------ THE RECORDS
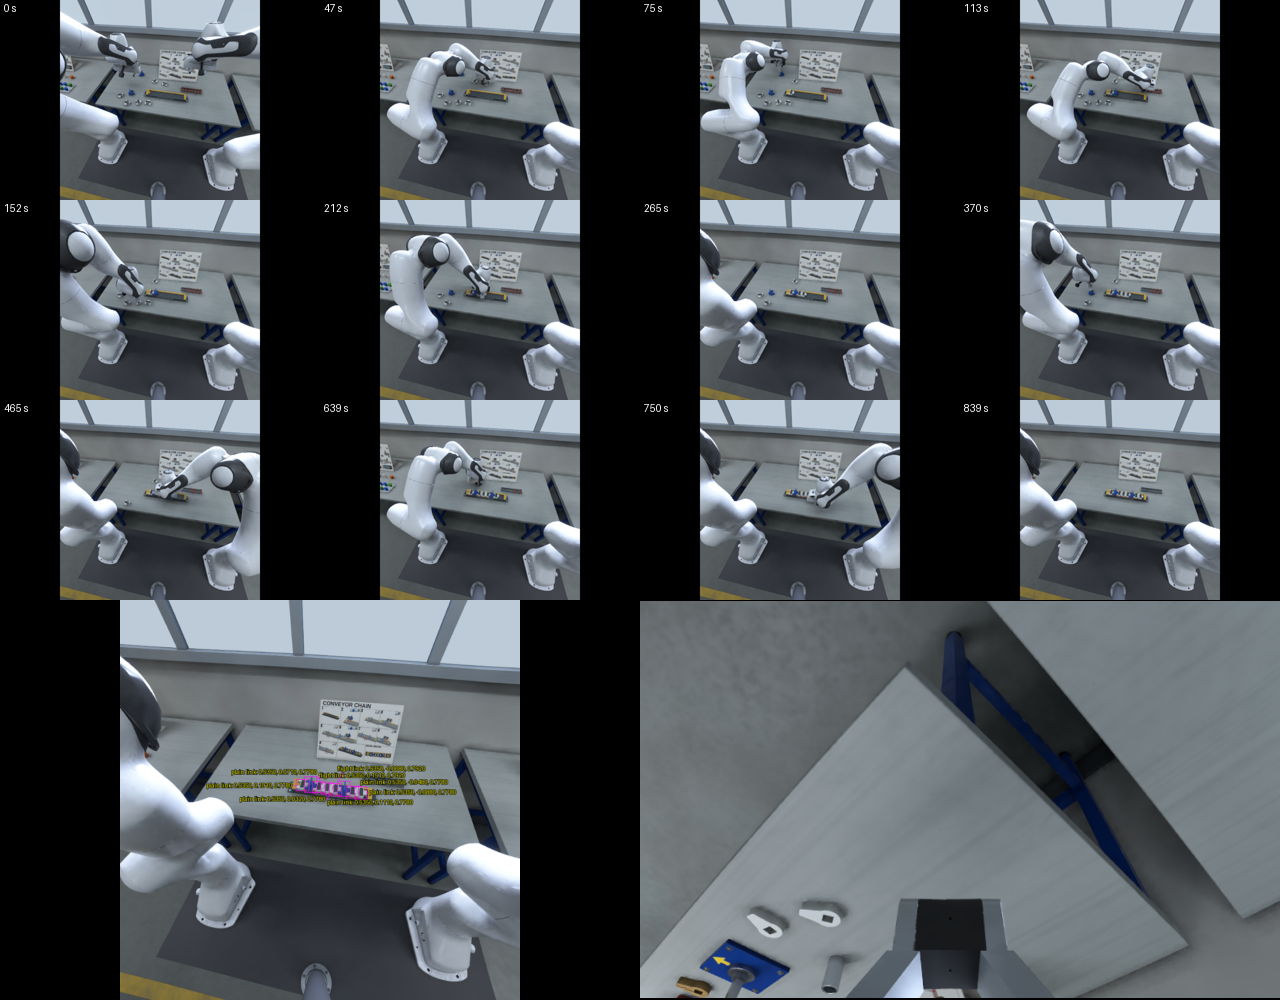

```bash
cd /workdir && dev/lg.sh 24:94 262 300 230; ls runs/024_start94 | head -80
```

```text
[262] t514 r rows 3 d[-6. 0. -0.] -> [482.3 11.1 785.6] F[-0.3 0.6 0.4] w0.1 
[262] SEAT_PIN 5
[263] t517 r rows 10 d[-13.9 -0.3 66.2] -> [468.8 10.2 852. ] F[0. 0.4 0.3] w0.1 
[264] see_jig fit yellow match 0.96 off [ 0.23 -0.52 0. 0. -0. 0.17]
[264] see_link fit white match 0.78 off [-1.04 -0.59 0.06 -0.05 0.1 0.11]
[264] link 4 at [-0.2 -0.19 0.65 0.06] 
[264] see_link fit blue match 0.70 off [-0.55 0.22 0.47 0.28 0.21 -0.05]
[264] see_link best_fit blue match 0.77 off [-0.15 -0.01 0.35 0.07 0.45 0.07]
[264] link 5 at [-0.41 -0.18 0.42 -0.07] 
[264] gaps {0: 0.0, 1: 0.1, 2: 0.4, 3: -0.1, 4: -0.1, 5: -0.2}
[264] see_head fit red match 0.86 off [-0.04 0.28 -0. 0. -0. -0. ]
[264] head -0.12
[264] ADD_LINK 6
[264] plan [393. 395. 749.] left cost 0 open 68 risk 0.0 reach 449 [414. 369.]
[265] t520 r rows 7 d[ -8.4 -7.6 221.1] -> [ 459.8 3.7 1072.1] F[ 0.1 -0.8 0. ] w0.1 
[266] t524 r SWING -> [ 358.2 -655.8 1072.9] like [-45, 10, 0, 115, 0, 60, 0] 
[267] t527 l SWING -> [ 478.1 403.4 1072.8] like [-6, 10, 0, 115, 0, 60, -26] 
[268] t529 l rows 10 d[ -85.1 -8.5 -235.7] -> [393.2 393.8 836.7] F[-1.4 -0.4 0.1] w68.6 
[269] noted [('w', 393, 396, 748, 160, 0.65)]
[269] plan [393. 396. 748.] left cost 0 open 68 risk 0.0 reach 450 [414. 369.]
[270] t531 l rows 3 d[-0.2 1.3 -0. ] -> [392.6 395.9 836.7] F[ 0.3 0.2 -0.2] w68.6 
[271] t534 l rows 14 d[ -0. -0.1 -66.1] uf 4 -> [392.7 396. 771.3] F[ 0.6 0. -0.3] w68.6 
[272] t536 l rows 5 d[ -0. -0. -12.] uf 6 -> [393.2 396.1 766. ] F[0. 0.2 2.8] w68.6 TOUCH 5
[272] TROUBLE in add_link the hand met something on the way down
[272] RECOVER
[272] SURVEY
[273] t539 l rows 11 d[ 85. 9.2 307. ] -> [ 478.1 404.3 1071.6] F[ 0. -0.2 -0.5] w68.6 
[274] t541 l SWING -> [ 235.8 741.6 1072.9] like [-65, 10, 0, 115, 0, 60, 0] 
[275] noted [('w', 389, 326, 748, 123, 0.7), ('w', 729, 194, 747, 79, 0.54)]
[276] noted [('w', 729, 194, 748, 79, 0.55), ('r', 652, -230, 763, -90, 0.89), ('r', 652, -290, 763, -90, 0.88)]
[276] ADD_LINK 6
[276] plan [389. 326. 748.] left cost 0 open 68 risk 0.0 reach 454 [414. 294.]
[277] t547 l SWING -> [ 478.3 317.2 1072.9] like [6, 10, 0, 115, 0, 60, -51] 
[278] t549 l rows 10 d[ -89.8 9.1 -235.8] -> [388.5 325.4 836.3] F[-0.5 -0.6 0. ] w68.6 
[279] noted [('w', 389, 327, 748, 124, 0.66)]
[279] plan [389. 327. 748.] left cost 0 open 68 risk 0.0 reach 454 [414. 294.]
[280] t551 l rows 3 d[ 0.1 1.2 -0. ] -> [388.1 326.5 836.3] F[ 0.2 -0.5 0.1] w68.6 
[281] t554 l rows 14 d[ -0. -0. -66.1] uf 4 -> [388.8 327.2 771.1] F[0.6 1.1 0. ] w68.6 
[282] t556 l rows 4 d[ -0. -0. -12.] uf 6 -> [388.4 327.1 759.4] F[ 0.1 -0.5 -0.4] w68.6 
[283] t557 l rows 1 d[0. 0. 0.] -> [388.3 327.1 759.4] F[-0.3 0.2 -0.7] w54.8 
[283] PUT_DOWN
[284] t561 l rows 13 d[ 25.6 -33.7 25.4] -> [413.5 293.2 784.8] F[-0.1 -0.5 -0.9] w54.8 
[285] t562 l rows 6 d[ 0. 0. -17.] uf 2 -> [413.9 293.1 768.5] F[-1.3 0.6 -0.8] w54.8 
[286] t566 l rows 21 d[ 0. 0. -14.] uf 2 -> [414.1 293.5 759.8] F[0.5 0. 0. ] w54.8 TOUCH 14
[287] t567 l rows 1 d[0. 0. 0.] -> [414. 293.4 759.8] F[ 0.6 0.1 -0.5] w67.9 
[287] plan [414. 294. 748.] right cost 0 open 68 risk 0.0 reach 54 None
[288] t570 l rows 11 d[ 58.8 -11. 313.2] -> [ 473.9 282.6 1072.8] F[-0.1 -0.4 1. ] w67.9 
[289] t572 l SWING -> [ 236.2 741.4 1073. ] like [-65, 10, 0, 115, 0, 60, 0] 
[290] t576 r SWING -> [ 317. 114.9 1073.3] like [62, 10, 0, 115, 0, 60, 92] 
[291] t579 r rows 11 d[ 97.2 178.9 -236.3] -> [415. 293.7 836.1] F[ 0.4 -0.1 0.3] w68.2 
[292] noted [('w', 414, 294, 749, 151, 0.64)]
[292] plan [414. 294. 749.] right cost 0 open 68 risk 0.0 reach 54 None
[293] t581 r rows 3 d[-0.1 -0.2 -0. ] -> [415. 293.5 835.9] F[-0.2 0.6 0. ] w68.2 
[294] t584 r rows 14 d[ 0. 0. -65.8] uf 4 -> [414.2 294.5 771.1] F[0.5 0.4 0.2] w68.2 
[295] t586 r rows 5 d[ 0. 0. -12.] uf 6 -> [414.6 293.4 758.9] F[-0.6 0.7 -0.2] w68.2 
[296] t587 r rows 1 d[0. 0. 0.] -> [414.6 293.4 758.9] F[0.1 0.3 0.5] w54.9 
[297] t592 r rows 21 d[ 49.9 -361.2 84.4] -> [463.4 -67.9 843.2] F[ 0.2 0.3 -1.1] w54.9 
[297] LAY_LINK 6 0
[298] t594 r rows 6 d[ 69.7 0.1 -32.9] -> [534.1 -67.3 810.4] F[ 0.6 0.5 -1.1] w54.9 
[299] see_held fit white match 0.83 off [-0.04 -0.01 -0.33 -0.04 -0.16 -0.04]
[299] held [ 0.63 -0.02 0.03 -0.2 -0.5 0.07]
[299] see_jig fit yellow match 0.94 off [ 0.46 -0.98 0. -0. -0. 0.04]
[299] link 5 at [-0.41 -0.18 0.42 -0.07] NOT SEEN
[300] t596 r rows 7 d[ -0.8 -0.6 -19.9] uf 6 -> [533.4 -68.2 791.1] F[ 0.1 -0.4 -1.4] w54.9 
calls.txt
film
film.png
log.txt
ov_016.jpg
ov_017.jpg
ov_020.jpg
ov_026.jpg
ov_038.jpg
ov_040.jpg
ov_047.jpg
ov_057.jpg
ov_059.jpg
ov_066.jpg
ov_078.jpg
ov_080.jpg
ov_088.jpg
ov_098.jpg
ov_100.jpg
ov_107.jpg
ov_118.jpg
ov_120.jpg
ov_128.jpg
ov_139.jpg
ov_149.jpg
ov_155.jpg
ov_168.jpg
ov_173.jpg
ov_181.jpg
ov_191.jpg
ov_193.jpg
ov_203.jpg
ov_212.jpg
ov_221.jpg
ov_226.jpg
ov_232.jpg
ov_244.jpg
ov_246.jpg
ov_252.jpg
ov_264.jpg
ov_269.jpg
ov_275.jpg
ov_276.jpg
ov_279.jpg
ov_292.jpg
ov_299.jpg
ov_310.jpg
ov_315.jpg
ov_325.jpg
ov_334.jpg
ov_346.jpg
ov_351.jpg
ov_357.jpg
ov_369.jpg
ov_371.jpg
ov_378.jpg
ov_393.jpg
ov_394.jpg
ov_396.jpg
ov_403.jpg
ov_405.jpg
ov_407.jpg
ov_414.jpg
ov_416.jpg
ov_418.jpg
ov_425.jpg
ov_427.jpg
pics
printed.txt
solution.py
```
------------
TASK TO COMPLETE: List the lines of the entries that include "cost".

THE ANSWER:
[264] plan [393. 395. 749.] left cost 0 open 68 risk 0.0 reach 449 [414. 369.]
[269] plan [393. 396. 748.] left cost 0 open 68 risk 0.0 reach 450 [414. 369.]
[276] plan [389. 326. 748.] left cost 0 open 68 risk 0.0 reach 454 [414. 294.]
[279] plan [389. 327. 748.] left cost 0 open 68 risk 0.0 reach 454 [414. 294.]
[287] plan [414. 294. 748.] right cost 0 open 68 risk 0.0 reach 54 None
[292] plan [414. 294. 749.] right cost 0 open 68 risk 0.0 reach 54 None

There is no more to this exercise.